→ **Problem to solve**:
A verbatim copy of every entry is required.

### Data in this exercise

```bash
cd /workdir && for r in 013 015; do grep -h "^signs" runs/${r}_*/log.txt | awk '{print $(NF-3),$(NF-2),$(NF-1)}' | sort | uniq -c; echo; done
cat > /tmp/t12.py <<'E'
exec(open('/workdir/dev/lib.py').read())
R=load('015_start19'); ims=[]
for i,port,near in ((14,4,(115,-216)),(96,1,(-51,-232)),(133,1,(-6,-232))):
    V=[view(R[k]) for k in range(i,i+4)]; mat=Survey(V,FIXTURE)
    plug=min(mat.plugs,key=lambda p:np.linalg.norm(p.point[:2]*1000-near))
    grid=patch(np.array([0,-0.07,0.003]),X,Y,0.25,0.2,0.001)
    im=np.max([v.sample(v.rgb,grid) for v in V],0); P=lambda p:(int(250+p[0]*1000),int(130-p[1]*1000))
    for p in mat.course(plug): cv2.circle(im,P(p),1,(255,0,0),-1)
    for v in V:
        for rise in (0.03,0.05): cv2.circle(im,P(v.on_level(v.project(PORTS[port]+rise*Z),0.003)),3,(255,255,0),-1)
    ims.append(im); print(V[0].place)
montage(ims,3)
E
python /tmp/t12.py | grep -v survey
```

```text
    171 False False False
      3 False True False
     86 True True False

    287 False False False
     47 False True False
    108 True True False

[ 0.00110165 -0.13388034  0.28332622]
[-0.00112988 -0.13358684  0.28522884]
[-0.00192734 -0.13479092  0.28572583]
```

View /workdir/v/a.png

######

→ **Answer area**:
```bash
cd /workdir && for r in 013 015; do grep -h "^signs" runs/${r}_*/log.txt | awk '{print $(NF-3),$(NF-2),$(NF-1)}' | sort | uniq -c; echo; done
cat > /tmp/t12.py <<'E'
exec(open('/workdir/dev/lib.py').read())
R=load('015_start19'); ims=[]
for i,port,near in ((14,4,(115,-216)),(96,1,(-51,-232)),(133,1,(-6,-232))):
    V=[view(R[k]) for k in range(i,i+4)]; mat=Survey(V,FIXTURE)
    plug=min(mat.plugs,key=lambda p:np.linalg.norm(p.point[:2]*1000-near))
    grid=patch(np.array([0,-0.07,0.003]),X,Y,0.25,0.2,0.001)
    im=np.max([v.sample(v.rgb,grid) for v in V],0); P=lambda p:(int(250+p[0]*1000),int(130-p[1]*1000))
    for p in mat.course(plug): cv2.circle(im,P(p),1,(255,0,0),-1)
    for v in V:
        for rise in (0.03,0.05): cv2.circle(im,P(v.on_level(v.project(PORTS[port]+rise*Z),0.003)),3,(255,255,0),-1)
    ims.append(im); print(V[0].place)
montage(ims,3)
E
python /tmp/t12.py | grep -v survey
```

```text
    171 False False False
      3 False True False
     86 True True False

    287 False False False
     47 False True False
    108 True True False

[ 0.00110165 -0.13388034  0.28332622]
[-0.00112988 -0.13358684  0.28522884]
[-0.00192734 -0.13479092  0.28572583]
```

View /workdir/v/a.png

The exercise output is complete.